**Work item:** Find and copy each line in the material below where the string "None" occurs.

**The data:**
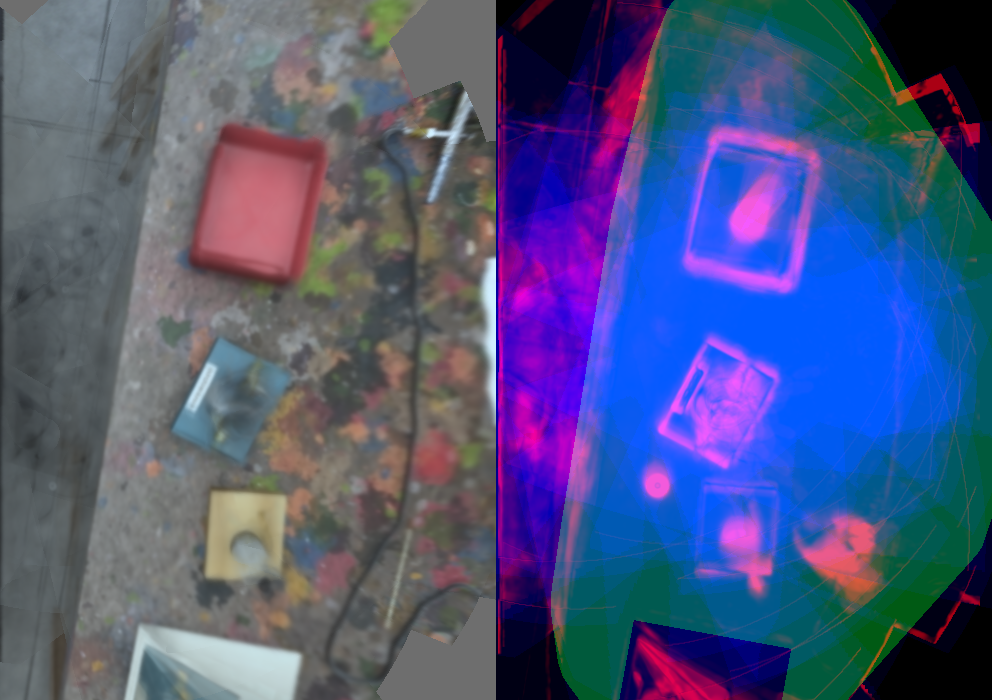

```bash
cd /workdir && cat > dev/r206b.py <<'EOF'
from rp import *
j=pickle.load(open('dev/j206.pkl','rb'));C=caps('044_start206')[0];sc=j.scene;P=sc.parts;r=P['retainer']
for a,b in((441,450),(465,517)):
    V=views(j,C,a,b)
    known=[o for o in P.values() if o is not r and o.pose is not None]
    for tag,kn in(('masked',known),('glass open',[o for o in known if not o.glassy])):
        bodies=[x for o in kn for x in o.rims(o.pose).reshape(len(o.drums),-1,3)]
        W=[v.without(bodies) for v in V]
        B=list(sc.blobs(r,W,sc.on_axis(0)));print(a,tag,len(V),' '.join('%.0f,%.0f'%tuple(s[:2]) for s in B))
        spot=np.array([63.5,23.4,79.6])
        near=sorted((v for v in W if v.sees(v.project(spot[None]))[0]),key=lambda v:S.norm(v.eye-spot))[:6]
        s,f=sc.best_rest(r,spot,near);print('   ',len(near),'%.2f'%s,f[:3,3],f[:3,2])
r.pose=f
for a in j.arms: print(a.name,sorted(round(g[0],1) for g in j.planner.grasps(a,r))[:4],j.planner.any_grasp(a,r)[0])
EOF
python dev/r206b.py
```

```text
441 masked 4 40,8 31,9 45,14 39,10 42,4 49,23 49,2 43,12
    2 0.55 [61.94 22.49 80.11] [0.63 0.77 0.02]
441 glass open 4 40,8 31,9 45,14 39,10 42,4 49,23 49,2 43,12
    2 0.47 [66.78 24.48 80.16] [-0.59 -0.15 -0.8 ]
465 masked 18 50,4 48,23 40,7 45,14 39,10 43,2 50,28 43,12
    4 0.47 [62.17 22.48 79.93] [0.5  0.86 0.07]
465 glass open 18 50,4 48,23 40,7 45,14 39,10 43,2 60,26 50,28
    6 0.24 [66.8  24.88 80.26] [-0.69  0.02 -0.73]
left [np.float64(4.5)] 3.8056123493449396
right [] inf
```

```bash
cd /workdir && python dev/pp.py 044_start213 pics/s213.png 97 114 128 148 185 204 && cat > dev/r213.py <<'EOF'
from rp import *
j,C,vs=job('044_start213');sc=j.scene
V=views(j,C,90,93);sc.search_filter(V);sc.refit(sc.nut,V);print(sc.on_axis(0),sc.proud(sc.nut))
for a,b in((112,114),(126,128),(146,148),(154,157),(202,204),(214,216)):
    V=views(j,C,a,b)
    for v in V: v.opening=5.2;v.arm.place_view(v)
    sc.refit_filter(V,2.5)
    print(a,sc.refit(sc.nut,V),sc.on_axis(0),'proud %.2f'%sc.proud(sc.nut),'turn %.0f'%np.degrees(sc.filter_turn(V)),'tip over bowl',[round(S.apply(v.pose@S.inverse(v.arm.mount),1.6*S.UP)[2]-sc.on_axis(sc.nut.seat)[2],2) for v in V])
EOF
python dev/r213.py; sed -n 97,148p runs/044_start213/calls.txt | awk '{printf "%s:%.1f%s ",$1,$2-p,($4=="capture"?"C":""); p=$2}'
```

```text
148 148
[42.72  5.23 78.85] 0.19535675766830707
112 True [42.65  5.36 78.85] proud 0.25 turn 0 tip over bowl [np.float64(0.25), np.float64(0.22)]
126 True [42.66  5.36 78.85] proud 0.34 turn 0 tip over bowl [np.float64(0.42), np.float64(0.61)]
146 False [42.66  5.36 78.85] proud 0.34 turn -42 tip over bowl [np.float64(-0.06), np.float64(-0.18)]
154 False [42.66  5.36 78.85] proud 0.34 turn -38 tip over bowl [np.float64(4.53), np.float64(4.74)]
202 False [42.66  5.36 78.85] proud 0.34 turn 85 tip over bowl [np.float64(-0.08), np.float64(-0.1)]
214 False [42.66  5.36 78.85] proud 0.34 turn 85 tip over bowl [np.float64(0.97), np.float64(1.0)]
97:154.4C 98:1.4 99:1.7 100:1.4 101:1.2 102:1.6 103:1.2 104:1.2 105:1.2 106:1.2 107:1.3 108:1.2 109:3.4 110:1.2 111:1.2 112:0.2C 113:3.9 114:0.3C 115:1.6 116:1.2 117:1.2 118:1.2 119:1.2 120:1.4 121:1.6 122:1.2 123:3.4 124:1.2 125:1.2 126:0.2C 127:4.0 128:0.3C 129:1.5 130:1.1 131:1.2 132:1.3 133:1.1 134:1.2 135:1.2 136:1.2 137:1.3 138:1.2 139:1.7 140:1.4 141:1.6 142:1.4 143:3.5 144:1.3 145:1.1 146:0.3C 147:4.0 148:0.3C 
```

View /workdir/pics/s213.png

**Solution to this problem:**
    known=[o for o in P.values() if o is not r and o.pose is not None]
        near=sorted((v for v in W if v.sees(v.project(spot[None]))[0]),key=lambda v:S.norm(v.eye-spot))[:6]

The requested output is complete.